Film Forum is again doing what it does best, showing this classic work in its complete, previously unseen 132-minute Italian-language glory, including 20 minutes of restored footage. Brando stars in blond curls and a plummy, reaching British accent, preens in a magnificent show of imperial arrogance that is startlingly similar to his Fletcher Christian in “Mutiny on the Bounty.”
It’s the mid-1800s on an island in the Caribbean, and Brando’s agent chooses an illiterate sugarcane cutter as his revolutionary against the interests of the Portuguese sugar monopoly. (His costar, Evaristo Marquez, was himself an illiterate sugarcane cutter at the time of casting, who had never seen a film.) Having successfully opened up the sugar trade, Marquez’s revolutionary turns against the interests of the British, and so Brando’s agent returns to destroy him.
Revolution is presented not as passionate individualism but something carefully orchestrated, imperially designed, and inevitable.
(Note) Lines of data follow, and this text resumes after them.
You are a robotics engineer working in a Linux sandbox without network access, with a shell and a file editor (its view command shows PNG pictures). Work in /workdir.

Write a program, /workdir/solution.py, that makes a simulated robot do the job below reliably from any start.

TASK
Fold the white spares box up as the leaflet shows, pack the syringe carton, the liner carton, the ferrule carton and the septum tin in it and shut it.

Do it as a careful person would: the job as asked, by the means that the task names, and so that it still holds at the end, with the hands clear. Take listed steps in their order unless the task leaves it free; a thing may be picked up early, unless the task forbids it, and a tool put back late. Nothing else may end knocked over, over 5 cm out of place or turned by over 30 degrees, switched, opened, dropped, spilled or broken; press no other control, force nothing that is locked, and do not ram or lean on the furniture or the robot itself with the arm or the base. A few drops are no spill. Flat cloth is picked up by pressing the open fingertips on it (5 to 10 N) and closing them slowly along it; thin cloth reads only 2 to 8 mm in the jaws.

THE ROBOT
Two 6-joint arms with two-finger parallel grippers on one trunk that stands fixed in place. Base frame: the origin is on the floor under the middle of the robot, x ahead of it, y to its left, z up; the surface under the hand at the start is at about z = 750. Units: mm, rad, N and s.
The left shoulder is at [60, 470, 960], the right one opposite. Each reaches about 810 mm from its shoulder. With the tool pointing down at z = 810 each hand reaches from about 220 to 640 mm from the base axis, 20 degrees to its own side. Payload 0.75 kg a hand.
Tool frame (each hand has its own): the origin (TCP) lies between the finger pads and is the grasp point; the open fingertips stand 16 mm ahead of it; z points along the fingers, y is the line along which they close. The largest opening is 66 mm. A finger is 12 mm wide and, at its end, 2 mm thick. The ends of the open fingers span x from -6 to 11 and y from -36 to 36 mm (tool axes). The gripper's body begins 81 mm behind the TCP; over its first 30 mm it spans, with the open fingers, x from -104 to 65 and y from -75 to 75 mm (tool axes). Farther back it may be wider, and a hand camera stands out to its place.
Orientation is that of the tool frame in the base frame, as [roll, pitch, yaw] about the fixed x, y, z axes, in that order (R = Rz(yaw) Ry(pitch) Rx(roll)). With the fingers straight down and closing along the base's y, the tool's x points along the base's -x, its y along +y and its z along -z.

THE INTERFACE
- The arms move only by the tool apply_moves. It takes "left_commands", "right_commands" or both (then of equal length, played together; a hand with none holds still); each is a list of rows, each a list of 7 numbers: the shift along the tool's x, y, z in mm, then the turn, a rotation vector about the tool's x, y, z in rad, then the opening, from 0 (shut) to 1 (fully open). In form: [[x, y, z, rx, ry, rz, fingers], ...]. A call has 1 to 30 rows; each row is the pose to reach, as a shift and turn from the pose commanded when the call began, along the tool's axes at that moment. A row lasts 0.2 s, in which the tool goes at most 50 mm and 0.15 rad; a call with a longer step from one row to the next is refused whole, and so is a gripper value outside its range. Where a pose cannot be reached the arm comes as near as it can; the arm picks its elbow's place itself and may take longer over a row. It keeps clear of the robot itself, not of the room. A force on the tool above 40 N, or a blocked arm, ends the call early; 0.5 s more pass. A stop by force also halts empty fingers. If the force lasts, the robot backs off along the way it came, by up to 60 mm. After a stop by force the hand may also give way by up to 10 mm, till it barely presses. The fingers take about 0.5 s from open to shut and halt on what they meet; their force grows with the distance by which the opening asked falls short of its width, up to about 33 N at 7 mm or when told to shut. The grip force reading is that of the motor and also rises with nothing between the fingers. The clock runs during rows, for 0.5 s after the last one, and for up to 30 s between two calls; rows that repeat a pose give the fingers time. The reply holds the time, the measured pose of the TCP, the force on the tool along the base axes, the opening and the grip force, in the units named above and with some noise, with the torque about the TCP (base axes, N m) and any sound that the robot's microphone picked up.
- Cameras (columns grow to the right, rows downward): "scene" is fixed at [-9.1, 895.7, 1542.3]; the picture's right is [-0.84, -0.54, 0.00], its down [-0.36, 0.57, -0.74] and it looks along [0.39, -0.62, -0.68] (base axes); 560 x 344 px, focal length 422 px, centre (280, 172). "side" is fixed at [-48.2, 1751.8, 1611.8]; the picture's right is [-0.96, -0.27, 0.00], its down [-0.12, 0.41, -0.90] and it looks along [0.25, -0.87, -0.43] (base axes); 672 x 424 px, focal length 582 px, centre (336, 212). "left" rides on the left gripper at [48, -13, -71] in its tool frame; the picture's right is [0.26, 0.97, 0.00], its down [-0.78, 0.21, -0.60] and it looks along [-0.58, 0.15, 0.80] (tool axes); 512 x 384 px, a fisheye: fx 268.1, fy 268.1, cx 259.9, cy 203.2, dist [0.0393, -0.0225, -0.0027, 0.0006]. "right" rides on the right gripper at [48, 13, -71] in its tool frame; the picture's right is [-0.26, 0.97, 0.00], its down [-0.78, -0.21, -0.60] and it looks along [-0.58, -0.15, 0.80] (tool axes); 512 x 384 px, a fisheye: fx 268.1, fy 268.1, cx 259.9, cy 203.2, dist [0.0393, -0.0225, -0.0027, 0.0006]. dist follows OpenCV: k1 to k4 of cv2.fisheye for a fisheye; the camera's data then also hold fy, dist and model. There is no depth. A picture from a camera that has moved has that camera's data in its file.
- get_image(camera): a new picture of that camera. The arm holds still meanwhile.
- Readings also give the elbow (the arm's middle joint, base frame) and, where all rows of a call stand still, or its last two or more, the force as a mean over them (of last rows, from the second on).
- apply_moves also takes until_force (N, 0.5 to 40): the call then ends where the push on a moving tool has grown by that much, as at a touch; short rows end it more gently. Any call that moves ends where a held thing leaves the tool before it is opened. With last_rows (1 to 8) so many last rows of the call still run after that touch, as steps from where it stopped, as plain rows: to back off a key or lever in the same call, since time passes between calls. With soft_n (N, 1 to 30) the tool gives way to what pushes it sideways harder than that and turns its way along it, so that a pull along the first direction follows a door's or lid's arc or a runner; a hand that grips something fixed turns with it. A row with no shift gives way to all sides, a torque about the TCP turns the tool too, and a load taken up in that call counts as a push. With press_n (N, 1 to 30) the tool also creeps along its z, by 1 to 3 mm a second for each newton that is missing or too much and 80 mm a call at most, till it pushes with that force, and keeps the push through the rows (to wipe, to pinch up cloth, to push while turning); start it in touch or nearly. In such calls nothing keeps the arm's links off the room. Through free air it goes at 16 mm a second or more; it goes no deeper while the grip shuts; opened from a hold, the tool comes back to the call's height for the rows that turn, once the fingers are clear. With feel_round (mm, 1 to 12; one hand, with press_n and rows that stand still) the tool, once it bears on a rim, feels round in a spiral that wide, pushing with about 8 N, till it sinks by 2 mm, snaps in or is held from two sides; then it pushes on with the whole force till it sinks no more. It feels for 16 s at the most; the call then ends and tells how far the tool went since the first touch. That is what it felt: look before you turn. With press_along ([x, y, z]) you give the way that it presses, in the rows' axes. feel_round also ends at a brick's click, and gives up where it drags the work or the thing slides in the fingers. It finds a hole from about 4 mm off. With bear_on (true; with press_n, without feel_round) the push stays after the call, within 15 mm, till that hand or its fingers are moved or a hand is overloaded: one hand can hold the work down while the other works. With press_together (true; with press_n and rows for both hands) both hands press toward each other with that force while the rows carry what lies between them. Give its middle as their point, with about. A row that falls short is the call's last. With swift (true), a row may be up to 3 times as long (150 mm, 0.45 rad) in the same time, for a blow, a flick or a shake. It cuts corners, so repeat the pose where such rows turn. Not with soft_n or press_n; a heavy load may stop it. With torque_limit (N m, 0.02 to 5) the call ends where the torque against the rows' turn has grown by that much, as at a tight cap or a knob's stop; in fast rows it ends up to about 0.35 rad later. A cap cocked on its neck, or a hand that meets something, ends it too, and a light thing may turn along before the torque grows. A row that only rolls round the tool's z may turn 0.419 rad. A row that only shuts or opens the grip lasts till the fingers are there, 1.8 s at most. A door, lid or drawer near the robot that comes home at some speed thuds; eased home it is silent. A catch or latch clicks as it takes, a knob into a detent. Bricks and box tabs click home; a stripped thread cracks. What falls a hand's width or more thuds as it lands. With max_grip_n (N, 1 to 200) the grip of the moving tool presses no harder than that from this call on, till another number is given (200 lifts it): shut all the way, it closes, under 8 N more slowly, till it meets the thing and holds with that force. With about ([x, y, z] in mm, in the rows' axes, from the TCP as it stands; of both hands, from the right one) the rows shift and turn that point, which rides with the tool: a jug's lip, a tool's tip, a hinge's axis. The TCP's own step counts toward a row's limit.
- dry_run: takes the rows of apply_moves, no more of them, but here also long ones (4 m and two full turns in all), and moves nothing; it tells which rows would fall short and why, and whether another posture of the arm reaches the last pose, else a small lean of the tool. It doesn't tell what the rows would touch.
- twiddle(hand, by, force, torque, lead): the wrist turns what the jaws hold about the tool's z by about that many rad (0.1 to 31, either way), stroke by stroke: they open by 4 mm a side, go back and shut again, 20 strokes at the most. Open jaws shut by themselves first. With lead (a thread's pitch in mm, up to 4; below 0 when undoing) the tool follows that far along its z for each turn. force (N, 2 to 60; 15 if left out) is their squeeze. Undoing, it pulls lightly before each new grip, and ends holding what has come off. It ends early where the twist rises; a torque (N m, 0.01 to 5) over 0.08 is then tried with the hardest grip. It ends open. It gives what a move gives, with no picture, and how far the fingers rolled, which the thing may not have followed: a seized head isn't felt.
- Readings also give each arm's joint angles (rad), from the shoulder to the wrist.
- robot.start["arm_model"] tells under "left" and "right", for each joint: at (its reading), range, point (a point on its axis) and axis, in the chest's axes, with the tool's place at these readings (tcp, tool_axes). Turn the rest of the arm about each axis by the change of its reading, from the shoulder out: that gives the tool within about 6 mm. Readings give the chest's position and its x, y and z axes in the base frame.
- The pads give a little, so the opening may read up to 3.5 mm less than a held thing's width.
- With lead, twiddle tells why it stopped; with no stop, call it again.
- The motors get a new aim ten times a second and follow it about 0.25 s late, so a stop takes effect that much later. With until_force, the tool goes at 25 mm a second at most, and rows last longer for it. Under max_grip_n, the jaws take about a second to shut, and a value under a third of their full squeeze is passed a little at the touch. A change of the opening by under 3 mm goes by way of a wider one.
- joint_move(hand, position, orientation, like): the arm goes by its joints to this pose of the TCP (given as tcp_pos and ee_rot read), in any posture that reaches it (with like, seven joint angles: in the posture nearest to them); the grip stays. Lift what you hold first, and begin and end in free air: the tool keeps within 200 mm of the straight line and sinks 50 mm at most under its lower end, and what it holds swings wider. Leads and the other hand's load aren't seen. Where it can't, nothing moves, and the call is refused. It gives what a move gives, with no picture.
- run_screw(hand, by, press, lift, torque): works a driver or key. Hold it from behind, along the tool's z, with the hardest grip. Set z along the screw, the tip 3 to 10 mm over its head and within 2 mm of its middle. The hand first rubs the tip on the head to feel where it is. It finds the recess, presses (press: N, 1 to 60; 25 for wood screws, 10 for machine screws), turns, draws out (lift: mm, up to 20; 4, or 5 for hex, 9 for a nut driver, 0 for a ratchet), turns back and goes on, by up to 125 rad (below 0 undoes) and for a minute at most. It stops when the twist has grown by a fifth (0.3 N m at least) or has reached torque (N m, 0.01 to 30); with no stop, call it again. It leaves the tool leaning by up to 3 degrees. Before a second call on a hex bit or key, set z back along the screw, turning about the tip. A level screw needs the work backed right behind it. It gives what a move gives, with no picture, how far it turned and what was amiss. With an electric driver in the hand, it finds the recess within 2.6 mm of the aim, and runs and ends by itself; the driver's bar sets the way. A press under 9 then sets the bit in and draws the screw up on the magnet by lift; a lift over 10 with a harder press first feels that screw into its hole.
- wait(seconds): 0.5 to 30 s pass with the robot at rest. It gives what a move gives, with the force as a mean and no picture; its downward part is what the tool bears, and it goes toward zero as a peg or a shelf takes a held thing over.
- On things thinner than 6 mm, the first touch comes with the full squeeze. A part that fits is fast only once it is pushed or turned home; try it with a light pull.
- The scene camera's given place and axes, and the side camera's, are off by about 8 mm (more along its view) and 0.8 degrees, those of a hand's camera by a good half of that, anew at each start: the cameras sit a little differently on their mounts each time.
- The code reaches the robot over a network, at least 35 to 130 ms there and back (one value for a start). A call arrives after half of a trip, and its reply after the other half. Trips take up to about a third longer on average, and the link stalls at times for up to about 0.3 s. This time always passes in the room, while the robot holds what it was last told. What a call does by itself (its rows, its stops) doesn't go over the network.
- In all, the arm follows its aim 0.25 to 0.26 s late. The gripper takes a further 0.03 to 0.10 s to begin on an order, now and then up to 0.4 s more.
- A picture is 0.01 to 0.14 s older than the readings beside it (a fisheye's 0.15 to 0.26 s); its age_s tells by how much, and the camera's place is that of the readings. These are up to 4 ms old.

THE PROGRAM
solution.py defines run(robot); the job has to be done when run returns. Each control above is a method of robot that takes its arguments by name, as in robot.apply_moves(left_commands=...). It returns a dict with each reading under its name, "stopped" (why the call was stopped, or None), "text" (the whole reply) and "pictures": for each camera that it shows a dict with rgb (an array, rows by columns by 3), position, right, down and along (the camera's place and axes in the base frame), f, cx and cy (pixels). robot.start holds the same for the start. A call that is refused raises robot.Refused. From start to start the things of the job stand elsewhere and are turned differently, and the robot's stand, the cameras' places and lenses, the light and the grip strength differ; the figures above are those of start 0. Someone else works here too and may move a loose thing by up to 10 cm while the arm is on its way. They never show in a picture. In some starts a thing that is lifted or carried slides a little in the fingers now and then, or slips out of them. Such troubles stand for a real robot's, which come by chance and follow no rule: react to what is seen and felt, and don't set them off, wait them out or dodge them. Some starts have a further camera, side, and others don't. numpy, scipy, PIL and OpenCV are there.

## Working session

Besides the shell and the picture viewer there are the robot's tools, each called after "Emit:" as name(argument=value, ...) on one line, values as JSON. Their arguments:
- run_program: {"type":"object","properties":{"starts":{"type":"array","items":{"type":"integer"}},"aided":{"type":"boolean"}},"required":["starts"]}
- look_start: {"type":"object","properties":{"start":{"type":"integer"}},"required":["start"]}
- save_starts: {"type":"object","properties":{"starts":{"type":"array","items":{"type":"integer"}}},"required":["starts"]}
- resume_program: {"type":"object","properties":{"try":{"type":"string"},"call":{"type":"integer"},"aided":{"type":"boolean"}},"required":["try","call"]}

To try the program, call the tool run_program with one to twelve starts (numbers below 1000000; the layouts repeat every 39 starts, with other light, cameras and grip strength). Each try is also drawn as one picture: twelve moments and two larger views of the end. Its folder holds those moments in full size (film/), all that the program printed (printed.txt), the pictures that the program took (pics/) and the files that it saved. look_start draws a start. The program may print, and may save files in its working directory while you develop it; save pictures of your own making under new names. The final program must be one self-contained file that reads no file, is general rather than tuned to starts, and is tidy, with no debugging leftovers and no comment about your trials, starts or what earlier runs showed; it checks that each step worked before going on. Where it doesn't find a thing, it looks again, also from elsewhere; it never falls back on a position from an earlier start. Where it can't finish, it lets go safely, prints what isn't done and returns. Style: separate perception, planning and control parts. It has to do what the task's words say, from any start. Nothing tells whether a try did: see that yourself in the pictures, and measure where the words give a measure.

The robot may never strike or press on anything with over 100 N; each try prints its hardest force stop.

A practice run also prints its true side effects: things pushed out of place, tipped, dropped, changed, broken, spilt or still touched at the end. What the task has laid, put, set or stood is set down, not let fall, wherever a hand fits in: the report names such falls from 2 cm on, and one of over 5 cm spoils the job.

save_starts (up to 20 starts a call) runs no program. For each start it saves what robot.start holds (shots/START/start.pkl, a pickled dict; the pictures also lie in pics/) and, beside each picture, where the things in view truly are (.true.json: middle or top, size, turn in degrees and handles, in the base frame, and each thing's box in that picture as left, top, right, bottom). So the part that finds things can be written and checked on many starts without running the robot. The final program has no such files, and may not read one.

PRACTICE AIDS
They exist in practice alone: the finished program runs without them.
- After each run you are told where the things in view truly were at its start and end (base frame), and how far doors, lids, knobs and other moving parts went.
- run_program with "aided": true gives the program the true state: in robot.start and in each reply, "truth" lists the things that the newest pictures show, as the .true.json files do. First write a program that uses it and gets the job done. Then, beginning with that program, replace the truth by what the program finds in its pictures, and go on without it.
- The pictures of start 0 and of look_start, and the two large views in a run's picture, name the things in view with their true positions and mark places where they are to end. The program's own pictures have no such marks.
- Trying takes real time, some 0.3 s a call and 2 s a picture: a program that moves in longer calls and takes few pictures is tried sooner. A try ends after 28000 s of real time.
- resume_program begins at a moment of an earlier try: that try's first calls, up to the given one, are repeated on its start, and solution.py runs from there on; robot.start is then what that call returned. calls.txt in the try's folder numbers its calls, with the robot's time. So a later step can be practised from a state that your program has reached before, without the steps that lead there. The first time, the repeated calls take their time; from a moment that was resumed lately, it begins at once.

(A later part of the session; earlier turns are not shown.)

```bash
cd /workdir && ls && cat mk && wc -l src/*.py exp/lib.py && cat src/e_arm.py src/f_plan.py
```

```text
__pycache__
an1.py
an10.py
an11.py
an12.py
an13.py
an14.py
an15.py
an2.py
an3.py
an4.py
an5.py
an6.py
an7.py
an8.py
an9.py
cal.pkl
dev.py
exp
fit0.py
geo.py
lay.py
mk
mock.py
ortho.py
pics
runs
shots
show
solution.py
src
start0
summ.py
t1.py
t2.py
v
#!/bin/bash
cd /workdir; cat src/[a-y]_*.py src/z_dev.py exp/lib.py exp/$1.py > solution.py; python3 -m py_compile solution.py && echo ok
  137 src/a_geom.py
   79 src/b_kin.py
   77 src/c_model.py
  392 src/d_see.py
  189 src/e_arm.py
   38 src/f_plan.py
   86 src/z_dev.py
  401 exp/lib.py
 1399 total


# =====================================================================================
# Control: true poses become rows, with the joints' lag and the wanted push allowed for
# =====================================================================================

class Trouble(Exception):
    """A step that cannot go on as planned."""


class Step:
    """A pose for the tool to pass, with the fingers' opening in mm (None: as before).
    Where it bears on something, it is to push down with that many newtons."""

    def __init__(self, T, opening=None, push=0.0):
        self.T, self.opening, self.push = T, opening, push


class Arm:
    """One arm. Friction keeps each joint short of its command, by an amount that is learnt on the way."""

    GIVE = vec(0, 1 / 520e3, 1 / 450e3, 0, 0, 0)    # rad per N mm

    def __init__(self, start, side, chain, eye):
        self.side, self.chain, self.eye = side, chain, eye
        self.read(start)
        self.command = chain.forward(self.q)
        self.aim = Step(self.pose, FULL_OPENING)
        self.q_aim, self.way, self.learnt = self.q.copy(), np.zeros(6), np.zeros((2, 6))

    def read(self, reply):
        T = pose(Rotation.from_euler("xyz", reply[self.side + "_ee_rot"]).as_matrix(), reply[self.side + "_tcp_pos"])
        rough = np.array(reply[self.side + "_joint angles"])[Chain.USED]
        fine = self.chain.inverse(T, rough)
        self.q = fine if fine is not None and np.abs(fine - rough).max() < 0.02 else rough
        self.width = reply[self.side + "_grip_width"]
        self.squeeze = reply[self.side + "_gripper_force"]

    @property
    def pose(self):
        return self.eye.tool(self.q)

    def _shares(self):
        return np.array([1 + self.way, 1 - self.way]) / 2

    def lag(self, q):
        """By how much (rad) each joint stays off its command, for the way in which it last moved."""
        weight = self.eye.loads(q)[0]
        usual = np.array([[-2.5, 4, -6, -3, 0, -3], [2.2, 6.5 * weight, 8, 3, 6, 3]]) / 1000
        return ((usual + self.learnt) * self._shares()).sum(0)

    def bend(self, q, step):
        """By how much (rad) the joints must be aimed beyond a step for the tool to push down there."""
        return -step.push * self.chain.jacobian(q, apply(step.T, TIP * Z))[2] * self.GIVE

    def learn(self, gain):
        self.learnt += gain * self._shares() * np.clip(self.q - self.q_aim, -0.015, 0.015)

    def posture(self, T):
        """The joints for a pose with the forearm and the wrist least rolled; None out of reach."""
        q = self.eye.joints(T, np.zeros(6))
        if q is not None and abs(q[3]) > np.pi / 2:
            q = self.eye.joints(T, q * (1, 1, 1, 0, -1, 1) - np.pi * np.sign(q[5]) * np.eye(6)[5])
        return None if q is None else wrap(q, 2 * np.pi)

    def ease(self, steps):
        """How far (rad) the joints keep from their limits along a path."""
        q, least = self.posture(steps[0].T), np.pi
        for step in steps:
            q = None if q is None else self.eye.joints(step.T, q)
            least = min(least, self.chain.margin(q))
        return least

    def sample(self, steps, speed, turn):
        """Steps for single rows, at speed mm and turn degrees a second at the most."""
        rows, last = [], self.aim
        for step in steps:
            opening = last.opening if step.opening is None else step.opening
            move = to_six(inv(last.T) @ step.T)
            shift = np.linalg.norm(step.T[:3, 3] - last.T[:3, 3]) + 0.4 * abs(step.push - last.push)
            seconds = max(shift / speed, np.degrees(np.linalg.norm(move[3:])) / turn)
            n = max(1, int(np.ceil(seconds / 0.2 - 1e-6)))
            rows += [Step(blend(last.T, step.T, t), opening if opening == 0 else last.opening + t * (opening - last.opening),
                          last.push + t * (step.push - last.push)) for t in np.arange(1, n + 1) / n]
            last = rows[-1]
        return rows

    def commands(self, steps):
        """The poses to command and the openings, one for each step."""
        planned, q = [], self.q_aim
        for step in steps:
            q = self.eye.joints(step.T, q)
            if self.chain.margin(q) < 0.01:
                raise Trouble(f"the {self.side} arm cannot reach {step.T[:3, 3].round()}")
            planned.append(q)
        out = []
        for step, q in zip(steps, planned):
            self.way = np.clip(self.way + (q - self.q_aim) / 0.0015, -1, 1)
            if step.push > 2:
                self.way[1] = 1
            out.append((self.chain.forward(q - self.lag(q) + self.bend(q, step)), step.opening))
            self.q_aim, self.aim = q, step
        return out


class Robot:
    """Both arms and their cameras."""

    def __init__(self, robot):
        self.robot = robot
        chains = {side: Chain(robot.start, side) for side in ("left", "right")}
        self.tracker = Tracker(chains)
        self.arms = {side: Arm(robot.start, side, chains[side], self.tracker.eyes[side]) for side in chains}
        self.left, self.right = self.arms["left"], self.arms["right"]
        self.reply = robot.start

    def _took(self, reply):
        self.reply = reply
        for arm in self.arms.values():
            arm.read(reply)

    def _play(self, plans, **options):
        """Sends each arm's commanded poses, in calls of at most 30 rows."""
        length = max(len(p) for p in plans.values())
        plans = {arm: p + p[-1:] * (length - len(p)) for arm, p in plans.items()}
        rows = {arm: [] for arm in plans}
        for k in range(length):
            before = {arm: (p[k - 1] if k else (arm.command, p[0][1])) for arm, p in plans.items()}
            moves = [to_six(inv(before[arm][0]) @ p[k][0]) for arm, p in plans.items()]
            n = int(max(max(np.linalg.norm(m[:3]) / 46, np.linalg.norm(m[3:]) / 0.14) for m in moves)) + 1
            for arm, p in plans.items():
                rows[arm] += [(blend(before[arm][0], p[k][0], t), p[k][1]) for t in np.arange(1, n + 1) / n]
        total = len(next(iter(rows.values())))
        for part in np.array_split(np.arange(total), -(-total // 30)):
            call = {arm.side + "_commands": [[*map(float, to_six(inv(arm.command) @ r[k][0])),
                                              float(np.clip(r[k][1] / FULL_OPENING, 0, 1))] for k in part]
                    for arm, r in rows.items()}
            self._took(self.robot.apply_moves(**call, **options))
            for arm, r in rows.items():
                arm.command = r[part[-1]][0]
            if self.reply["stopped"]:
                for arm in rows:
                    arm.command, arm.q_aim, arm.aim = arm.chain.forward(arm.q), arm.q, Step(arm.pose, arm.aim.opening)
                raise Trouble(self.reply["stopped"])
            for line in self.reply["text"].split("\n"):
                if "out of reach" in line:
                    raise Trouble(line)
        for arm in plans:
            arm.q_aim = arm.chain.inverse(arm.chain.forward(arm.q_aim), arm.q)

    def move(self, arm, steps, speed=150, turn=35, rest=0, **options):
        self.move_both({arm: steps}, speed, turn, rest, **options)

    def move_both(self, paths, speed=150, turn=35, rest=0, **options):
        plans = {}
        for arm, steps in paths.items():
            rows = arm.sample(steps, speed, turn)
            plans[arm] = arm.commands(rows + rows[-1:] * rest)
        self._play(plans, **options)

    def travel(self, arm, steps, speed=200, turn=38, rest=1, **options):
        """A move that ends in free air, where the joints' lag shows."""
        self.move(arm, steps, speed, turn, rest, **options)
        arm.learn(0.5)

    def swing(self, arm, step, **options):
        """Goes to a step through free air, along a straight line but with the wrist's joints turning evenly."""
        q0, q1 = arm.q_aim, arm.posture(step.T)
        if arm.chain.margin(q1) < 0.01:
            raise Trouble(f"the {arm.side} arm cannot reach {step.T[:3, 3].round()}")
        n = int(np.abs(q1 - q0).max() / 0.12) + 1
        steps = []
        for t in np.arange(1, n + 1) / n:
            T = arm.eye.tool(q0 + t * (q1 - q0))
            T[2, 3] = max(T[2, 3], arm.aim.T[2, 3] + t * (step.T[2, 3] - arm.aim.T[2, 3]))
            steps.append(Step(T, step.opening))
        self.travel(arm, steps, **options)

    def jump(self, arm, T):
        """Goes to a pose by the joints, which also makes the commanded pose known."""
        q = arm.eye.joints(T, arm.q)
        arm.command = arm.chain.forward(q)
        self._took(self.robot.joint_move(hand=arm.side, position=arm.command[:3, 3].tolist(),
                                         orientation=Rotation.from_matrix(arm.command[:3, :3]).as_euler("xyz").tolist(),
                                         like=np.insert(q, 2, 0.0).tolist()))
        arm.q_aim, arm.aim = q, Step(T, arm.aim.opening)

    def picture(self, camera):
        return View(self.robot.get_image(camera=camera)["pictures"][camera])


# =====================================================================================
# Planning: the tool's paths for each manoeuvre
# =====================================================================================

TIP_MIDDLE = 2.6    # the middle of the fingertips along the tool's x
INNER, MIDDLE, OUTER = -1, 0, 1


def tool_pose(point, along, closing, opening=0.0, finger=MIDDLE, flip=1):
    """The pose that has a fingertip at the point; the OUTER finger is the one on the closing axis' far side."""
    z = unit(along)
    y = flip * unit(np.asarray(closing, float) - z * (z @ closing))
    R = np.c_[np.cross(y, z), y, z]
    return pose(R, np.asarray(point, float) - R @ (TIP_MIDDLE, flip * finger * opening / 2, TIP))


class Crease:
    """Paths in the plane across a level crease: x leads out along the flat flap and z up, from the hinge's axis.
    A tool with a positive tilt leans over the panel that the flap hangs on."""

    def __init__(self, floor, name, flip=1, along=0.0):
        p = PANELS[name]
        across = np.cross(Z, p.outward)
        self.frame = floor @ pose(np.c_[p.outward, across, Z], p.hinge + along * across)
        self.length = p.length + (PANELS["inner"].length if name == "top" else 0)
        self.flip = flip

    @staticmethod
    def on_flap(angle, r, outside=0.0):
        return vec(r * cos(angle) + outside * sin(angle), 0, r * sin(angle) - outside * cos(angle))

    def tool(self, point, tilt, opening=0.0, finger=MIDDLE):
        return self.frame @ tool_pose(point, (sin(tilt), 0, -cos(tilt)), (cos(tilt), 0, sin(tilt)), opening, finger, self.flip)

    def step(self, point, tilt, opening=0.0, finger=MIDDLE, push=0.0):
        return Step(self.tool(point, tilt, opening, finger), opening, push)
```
It is also something that needs to be suppressed, and so the politics become a struggle between the two men. The film is a brilliant, vivid evocation of colonial struggle. That “Burn” is a spectacular entertainment renders it more insidiously political than Pontecorvo’s “Battle of Algiers.” The set pieces, glorious color montages, and atmosphere only heighten the sense of struggle between might and right.